According to an exemplary embodiment, if the counted number of clock cycles generated during a period of a comparison clock is less than a threshold value, the clock period controller 130 may increase a voltage of a clock generator so that a frequency of the clock increases. Also, if the number of generated clock cycles is more than a threshold value, the clock control period controller 130 may decrease a voltage of a clock generator so that a frequency of the clock decreases.

Hereinafter, a method of counting clock cycles according to an exemplary embodiment will be explained in detail with reference to FIGS. 5 and 6.

As illustrated in FIG. 5, a frequency of an external AC power is, for example, 60 Hz. A frequency of AC power may vary from region to region, but an identical frequency is used in which a plurality of electronic devices are synchronized with each other are used.

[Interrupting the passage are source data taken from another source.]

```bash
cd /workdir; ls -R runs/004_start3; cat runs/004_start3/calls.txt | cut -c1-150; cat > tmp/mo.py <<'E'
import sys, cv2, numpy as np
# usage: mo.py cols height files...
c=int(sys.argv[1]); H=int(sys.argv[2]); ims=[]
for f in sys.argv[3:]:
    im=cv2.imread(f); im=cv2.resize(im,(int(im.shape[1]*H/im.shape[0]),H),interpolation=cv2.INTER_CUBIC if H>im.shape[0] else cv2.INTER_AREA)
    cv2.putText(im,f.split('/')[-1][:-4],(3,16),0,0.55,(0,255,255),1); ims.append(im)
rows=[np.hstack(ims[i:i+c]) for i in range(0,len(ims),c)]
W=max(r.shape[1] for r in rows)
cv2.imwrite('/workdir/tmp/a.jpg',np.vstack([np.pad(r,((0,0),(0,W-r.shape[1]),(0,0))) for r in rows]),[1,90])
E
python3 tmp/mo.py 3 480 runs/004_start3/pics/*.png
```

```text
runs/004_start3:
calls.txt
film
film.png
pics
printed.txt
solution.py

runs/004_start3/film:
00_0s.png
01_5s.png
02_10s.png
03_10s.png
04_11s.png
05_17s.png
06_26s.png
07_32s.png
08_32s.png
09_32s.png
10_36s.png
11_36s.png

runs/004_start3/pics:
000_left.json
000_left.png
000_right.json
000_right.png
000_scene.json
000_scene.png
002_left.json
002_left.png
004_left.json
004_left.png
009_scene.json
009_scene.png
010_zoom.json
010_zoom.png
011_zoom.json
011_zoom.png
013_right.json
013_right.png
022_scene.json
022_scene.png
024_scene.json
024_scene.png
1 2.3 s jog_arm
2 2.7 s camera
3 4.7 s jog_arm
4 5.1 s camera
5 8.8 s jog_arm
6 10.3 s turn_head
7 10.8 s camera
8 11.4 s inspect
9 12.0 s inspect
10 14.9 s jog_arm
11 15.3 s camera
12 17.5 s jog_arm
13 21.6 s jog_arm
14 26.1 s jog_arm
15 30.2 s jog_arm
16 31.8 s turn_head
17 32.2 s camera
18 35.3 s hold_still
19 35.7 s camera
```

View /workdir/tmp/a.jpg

The clock generator 110 may generate a comparison clock 510, which is a pulse signal having a frequency identical to an alternating current 500 supplied from an external AC power source. For example, the frequency may be 60 Hz.

If the electronic device 100 is not connected to an external AC power source, the clock generator 110 may sense a periodic pulse of light output by a light source connected to the external AC power, and generate the comparison clock 510 according to a periodicity of the sensed light. That is, a fluorescent lamp uses AC power, and thus, the clock generator 110 may generate the comparison clock 510 of a frequency identical to a frequency of the AC power using light emitted from a lighting device, such as a fluorescent lamp.

FIG. 6 is a view illustrating a method for counting the number of clock cycles 520, according to an exemplary embodiment. The counter 120 may count the number of the clock cycles 520 generated during a period of the comparison clock 510. More specifically, the counter 120 may count the number of clock cycles generated during time period T in which the comparison clock 510 is generated. Also, the electronic device 100 may control a generation period of a clock according to an output of the counter 120.

Hereinafter, referring to FIG. 7, a configuration for controlling a generation period of a clock according to an exemplary embodiment will be explained.

As illustrated in FIG. 7, the electronic device 100 may further include a comparator 140 and a pulse width modulation (PWM) signal controller 150 in addition to the clock generator 110, the counter 120, and the clock period controller 130.

The clock generator 110 may include a comparison clock generator 111 and a clock generator 112. The comparison clock generator 111 may generate a comparison clock using an external AC power source. The external AC power source has a predetermined frequency of 60 Hz, for example.

If the electronic device 100 uses an external AC power source, then the comparison clock generator 111 may generate a comparison clock having a period identical to a period of an AC power source using the AC power connected to the electronic device 100.

The clock generator 112 may generate a clock having a predetermined frequency. According to an exemplary embodiment, the clock generator 112 may be realized as an oscillator. That is, if a voltage or a current is supplied to an oscillator, the oscillator may output a voltage in a shape of a wave, such as a sine wave. Such an output voltage then passes through a filter, and a pulse is generated.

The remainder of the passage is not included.